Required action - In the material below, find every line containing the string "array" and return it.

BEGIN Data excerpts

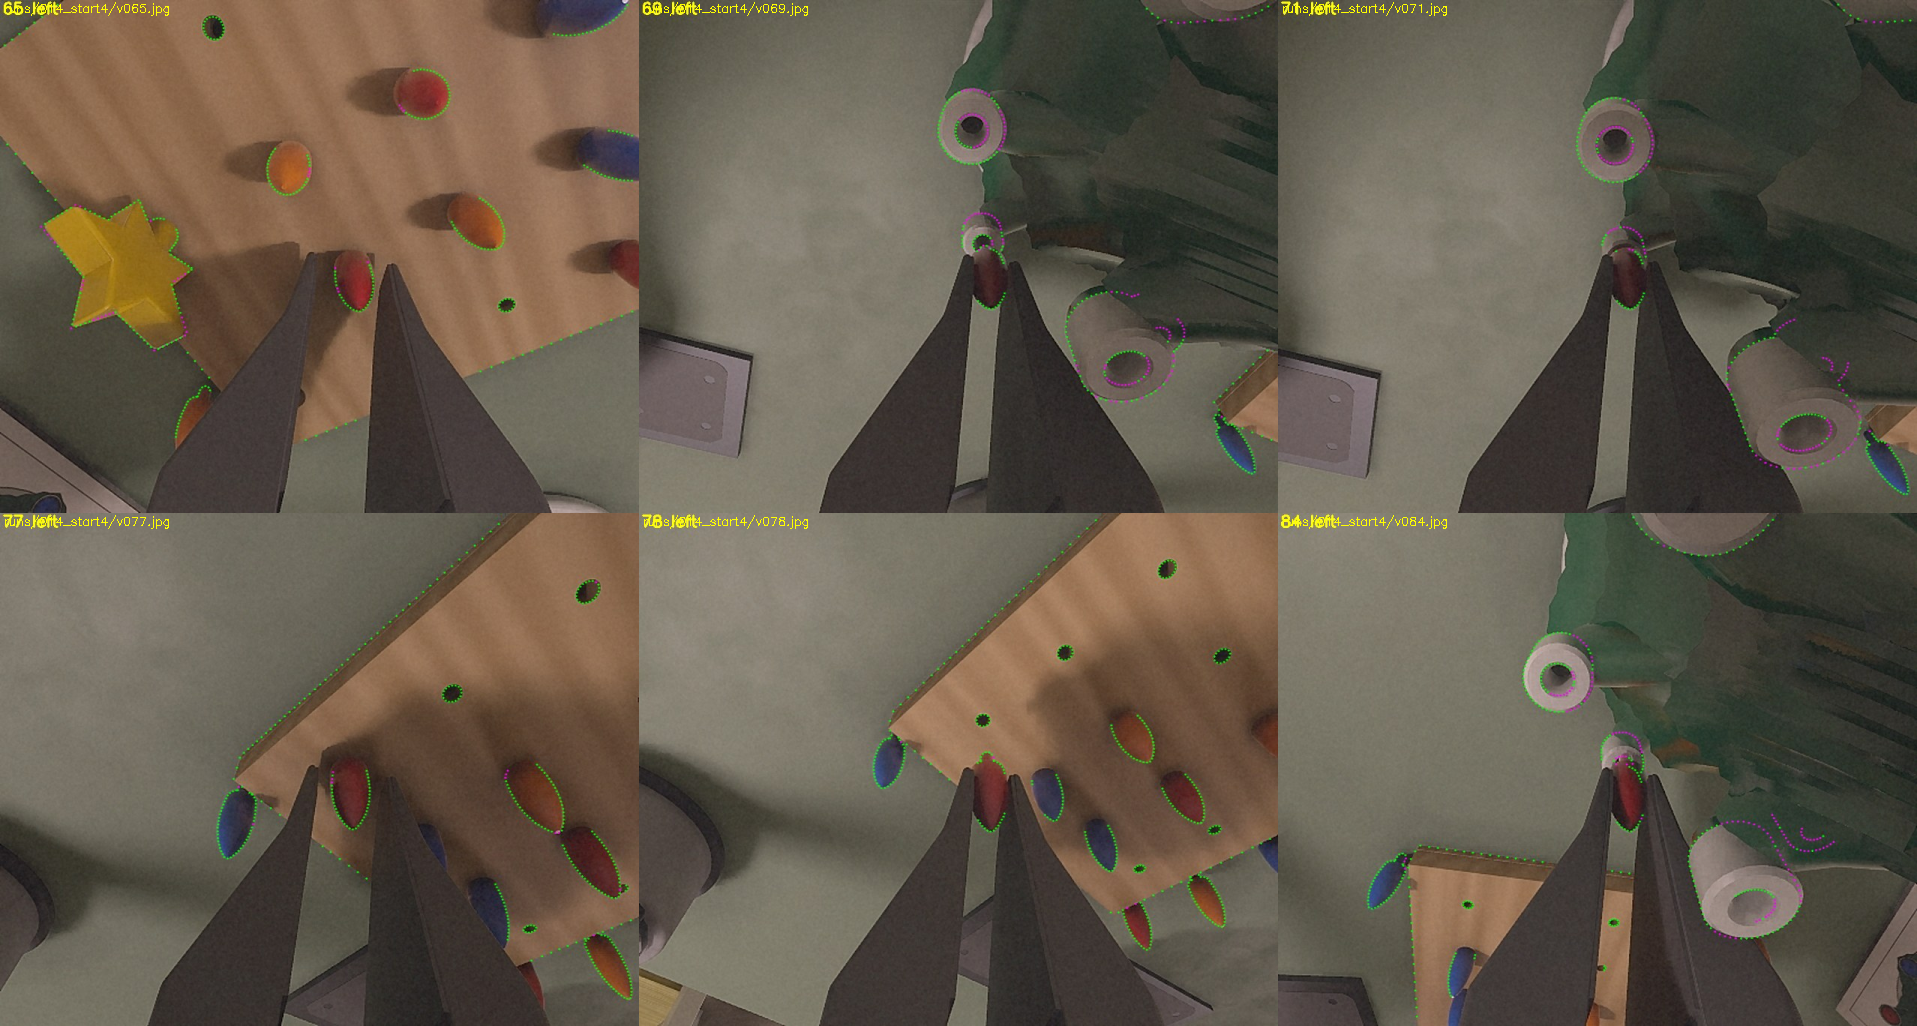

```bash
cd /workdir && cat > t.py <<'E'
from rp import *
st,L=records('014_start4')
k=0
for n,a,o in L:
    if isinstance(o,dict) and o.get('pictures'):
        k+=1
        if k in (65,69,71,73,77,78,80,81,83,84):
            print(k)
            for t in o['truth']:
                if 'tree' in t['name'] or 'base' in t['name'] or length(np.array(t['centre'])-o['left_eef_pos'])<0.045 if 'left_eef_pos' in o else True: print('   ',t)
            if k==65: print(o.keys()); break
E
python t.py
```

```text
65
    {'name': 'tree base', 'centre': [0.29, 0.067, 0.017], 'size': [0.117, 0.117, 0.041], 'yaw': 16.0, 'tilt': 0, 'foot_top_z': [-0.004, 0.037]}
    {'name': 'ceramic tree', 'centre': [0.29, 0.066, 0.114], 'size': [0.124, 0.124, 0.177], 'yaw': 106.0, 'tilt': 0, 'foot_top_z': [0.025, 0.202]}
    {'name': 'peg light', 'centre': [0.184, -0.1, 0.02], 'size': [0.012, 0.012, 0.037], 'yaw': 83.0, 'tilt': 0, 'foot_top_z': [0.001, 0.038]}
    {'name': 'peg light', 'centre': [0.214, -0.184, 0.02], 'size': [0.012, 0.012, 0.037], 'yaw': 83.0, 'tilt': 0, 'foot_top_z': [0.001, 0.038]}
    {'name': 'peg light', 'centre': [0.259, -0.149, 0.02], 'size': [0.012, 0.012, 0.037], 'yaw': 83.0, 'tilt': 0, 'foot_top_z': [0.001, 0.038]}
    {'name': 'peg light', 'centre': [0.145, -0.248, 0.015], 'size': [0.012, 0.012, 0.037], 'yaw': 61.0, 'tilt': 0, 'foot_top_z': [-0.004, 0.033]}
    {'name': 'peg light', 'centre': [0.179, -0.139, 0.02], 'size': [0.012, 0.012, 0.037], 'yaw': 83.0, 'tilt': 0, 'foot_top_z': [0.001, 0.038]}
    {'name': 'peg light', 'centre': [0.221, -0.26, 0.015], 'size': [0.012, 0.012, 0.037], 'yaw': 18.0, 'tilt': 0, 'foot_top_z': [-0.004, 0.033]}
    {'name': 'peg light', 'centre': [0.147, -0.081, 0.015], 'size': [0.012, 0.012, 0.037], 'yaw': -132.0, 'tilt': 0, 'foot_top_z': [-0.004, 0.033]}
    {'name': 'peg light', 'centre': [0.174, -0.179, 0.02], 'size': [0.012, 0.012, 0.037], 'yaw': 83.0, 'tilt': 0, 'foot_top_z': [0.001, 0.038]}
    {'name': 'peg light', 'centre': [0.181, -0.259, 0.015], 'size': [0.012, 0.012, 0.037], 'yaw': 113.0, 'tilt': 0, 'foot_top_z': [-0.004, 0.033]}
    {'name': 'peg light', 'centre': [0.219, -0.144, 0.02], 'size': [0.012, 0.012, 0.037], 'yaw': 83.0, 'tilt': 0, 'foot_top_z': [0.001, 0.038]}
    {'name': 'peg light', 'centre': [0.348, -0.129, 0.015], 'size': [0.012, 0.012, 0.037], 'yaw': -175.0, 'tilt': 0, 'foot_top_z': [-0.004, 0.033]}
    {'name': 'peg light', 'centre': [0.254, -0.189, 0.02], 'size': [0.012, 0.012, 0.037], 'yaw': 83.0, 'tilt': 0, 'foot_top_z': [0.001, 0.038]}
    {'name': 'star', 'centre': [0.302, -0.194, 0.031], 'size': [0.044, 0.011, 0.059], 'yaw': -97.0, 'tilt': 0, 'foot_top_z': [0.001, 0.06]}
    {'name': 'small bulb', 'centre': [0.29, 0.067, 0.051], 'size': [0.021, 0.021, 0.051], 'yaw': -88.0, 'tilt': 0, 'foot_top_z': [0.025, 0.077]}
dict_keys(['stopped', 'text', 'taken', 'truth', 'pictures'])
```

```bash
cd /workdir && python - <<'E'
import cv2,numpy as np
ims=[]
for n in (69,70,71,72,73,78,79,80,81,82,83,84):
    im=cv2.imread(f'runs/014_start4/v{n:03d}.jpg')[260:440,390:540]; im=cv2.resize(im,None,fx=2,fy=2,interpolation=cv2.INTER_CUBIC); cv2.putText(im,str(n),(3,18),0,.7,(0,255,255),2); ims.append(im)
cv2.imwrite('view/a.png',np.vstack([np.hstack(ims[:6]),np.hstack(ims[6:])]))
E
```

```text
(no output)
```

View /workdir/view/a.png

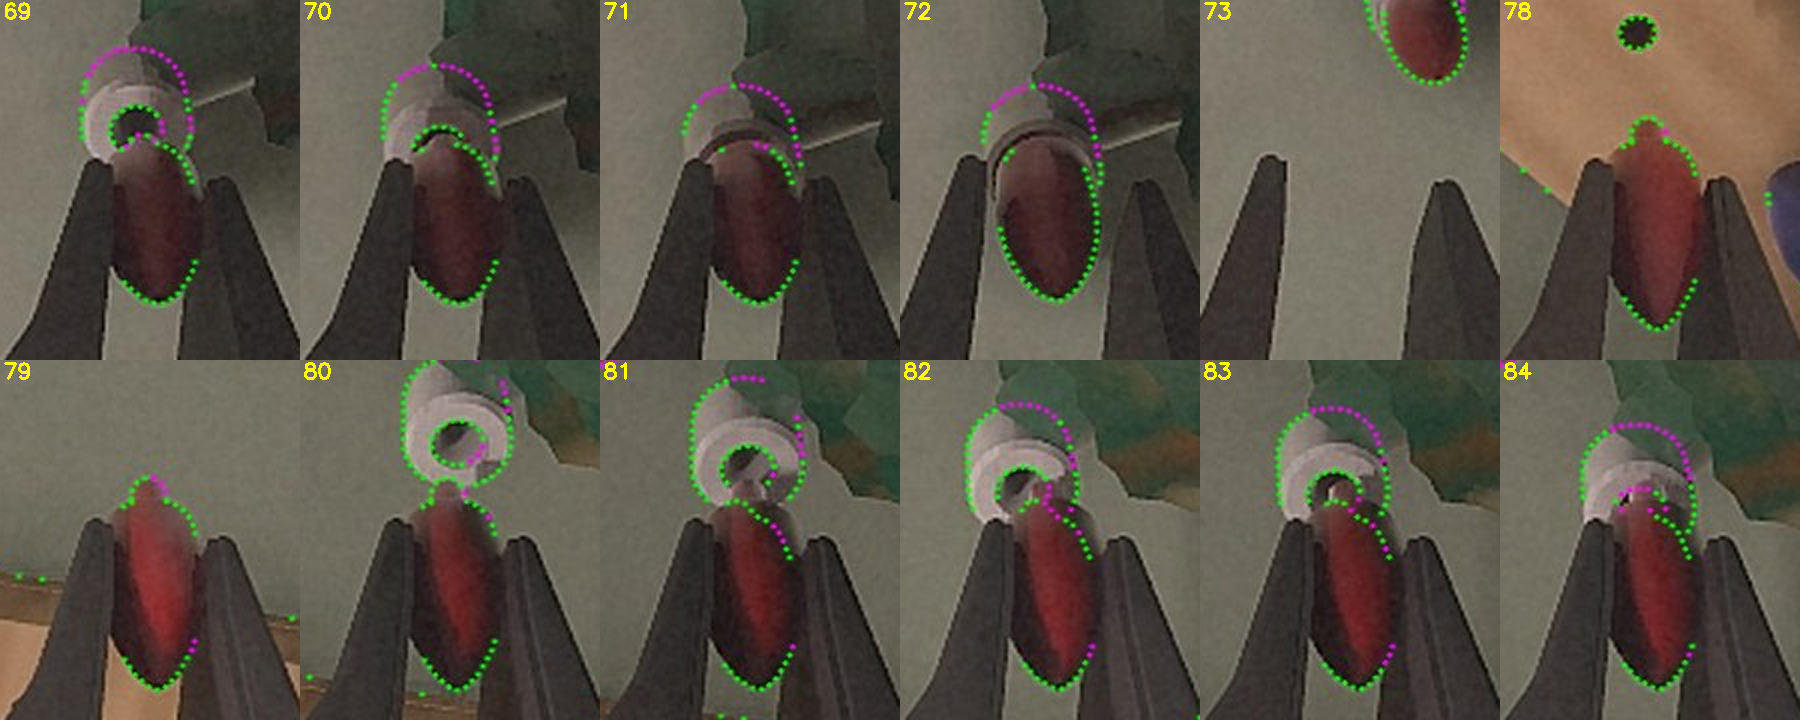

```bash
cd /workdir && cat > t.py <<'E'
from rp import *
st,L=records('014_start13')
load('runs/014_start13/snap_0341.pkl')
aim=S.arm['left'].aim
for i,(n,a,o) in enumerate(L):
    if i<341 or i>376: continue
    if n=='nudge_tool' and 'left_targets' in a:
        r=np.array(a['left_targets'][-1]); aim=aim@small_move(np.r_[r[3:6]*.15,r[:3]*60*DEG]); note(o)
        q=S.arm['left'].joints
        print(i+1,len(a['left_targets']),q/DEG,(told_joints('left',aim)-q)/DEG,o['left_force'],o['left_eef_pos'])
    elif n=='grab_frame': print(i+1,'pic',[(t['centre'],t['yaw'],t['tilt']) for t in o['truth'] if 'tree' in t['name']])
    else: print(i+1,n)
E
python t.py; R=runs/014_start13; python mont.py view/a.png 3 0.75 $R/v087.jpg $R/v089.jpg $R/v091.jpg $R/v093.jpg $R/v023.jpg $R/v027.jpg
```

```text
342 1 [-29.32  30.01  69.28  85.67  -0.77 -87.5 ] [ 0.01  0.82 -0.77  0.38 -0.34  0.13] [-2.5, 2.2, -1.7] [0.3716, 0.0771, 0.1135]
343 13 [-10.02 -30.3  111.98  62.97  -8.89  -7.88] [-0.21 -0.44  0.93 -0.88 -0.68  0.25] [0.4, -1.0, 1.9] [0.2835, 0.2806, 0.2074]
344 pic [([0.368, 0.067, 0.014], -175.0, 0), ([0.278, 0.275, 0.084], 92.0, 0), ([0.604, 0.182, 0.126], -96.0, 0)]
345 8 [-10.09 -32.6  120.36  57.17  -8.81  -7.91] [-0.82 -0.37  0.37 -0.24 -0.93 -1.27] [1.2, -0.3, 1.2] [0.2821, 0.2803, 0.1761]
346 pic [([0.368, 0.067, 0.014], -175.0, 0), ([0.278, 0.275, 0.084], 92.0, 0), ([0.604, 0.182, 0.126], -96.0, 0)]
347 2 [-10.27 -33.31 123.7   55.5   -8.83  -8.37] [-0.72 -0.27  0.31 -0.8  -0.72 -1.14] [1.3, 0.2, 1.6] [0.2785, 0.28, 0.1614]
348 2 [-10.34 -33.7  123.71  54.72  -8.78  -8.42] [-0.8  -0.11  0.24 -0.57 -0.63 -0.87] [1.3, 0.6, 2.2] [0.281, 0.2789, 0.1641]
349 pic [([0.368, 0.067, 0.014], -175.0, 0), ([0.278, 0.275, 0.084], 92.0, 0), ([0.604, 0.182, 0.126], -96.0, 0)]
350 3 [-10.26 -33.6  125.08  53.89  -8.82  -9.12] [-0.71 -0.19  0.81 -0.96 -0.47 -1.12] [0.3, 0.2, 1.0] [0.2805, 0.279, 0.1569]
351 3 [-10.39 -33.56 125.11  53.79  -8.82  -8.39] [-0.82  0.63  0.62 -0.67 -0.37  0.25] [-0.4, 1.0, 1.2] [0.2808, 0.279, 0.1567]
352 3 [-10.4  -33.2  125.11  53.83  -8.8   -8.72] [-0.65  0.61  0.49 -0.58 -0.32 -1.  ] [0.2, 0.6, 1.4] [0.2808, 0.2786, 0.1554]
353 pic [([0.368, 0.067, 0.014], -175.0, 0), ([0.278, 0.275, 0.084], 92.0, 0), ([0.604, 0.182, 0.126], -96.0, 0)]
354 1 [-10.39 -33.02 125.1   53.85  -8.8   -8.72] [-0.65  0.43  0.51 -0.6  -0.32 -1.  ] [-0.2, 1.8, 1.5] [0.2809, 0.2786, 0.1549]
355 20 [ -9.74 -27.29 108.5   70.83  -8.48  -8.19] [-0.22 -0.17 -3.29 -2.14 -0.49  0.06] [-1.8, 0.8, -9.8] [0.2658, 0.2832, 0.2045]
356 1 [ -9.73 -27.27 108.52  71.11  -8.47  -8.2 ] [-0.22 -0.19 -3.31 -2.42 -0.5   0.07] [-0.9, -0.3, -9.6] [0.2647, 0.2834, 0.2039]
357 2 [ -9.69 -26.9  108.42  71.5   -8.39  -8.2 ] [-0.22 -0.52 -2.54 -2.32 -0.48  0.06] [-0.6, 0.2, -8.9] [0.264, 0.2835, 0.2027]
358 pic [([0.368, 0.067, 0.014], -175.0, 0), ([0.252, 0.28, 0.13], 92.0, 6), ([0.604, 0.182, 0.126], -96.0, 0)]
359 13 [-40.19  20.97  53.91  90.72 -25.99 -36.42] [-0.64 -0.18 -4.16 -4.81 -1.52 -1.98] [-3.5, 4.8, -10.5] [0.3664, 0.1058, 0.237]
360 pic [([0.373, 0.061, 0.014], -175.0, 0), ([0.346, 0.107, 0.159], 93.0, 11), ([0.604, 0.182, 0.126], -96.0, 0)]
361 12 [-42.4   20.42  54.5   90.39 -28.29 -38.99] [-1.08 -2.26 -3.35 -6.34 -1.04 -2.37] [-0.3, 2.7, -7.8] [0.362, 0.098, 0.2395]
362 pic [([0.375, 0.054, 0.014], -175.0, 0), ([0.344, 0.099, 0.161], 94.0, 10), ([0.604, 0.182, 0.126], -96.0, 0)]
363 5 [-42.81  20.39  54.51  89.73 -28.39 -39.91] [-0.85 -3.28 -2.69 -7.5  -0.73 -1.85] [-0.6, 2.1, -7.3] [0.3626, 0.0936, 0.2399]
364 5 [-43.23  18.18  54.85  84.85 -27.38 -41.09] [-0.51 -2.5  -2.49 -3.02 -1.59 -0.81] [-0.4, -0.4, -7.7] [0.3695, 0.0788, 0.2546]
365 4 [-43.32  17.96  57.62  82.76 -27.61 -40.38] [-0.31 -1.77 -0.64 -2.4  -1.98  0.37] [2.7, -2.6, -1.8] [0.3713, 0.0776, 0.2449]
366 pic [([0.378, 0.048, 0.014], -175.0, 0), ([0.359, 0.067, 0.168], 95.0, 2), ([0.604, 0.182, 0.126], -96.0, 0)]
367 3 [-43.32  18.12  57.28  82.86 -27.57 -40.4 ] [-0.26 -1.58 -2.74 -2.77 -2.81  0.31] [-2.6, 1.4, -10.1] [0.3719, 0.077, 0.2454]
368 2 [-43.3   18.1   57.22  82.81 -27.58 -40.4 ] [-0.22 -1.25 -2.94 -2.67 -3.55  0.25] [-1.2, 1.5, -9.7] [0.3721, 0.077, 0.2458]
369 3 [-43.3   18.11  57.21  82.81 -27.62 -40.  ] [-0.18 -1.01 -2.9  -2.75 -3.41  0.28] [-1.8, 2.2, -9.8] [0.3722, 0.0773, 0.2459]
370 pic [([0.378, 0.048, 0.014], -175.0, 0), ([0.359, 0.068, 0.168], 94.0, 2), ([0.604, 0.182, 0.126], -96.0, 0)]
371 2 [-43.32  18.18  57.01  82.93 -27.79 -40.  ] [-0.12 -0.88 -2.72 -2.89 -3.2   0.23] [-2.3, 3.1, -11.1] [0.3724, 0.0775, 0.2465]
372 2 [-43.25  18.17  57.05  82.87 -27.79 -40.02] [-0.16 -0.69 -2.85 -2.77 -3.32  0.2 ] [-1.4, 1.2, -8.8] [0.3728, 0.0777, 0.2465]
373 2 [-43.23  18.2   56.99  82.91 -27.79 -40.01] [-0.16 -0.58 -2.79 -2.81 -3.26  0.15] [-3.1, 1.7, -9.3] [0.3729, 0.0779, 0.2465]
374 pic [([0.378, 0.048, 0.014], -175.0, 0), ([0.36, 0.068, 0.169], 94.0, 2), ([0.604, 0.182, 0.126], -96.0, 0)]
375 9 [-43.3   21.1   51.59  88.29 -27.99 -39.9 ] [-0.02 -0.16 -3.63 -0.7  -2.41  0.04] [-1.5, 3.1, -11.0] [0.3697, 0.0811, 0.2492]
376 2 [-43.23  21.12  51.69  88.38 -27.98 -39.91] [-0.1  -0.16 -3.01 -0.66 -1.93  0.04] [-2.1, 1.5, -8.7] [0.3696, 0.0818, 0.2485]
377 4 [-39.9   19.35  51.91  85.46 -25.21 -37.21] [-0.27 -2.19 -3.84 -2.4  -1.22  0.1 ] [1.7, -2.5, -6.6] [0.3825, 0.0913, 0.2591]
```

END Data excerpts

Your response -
                if 'tree' in t['name'] or 'base' in t['name'] or length(np.array(t['centre'])-o['left_eef_pos'])<0.045 if 'left_eef_pos' in o else True: print('   ',t)
        r=np.array(a['left_targets'][-1]); aim=aim@small_move(np.r_[r[3:6]*.15,r[:3]*60*DEG]); note(o)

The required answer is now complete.